物体の同定における情景文脈の影響


【序文】
 ある対象の認知は、その対象自体の情報だけでなく、周囲のものとの関係やおかれている状況からも影響を受けることが知られている。このうち自然な情景下に置かれた物体の同定に情景文脈がどのように影響を及ぼすかはこれまで数多くの研究により調べられてきている。その主な先行研究には次の2つのパラダイムがある。
1つめはBoyceとAlexander Pollatsek(1992)の用いた命名パラダイムである。被験者は情景の線画を見せられ、揺れ動いた物体を命名させられた。この時、物体に目を移してから命名するまでの時間を測った。その結果、物体と情景に意味的一貫性があるときのほうが、一貫性がないときに比べて、速く命名できた。したがって物体の同定における情景文脈の影響があるとされた。
2つ目は、HollingworthとHenderson(1998)の用いた物体探知パラダイムである。これはラベルに書かれた名前の物体が、情景中にあったかどうかを反応させるというものである。その結果、物体と情景に意味的一貫性があるときと、一貫性がないときとで反応に差はなかった。
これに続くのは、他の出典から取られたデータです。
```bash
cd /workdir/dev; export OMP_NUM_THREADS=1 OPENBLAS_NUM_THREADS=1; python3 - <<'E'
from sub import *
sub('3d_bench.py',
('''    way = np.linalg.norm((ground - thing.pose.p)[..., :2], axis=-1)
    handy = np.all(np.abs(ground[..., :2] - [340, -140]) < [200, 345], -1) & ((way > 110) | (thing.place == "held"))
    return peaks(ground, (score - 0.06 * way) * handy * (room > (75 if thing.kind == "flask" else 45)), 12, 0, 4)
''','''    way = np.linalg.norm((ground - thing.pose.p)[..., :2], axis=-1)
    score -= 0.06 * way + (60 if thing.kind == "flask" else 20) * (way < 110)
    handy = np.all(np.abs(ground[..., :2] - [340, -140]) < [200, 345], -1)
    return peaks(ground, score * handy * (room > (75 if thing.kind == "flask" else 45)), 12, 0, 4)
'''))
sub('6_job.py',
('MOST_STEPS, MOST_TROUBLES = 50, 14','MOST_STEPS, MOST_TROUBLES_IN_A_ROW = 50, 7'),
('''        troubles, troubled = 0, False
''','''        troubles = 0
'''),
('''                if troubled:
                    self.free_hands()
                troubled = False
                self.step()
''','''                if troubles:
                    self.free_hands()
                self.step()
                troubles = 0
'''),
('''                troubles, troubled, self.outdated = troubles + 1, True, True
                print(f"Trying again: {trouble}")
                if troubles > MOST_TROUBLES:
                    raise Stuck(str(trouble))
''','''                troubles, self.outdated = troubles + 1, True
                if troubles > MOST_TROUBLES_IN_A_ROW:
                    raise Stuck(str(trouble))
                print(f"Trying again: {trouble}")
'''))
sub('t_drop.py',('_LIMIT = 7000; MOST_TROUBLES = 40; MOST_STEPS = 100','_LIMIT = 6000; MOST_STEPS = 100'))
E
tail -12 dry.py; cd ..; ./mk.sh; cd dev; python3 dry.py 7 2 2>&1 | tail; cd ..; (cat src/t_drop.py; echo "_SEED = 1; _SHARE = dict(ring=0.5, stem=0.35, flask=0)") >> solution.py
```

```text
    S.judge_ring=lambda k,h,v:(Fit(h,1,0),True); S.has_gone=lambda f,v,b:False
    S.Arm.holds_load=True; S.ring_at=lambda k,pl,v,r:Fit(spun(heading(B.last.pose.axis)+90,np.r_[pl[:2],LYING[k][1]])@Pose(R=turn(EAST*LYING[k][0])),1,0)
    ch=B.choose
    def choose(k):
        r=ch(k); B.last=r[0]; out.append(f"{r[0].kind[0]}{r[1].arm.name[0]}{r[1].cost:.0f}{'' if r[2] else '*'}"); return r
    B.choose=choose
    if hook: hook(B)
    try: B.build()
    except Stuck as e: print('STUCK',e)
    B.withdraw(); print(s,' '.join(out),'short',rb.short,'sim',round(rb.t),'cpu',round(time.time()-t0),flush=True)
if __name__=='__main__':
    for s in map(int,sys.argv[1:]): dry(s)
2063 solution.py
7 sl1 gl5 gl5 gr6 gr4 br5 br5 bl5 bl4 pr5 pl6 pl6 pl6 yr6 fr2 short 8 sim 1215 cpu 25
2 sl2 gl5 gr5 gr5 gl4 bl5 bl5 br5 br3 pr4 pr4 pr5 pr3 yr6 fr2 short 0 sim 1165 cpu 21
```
したがって物体の同定において情景文脈の影響はないとされた。
本実験では上記の2つのパラダイムを比較できるような実験計画を立て、物体の同定に情景文脈の影響があるのかどうかを調べた。


【目的】
 本実験の目的は、物体の同定に情景文脈が影響を及ぼすのか、またあるとすればそれはどのような場合に起こるのか、さらにそれは同定を促進するのか抑制するのかを調査することであった。


【方法】
 図1に示すように、物体と情景が一貫している刺激(a)と一貫していない刺激(b)と格子刺激(c)を用いて、図2に示すような実験計画を立てた。格子情景は文脈効果の促進と抑制のベースラインとして採用した。被験者は、提示された情景の中で動いた物体と、情景の後に提示されたラベルに書かれた名前が同じかどうかを反応する正誤課題群と、物体を命名する命名課題群に分けられた。そして両課題群において、その正答率と反応時間を測った。
 
【結果と考察】
 正誤課題、命名課題ともに物体と情景に一貫性があるときのほうが、一貫性がないときに比べて反応が素早く、正確であった。このような正誤課題での結果は、先行研究であるHollingworthとHenderson(1998)のものとは対照的であった。この理由は、中心視と周辺視によるものだと考えられる。HollingworthとHenderson(1998)ではターゲット物体が周辺視野に提示されていたのに対して、本実験ではターゲット物体を揺れ動かすことによって、被験者の注目を引き、中心視で捕らえられていた。私たちが実世界で物体を同定したり、命名したりするときには、その物体に注目することが自然である。したがって、物体の同定における情景文脈の影響は、より自然な状態での物体の同定に影響を及ぼすといえた。
 また格子情景の反応は、物体と情景に一貫性があるときよりも、一貫性がないときよりも優れていた。これは格子情景が他の情景に比べて複雑性に欠けることや、その他の情景に比べて提示頻度が高いことなどによるものと考えられる。したがって抑制と促進のベースラインとはならなかった。


【結論】
 本実験では情景文脈は、私たちが暮らす実世界での同定のような、自然な状況での物体の同定に影響を及ぼすことが分かった。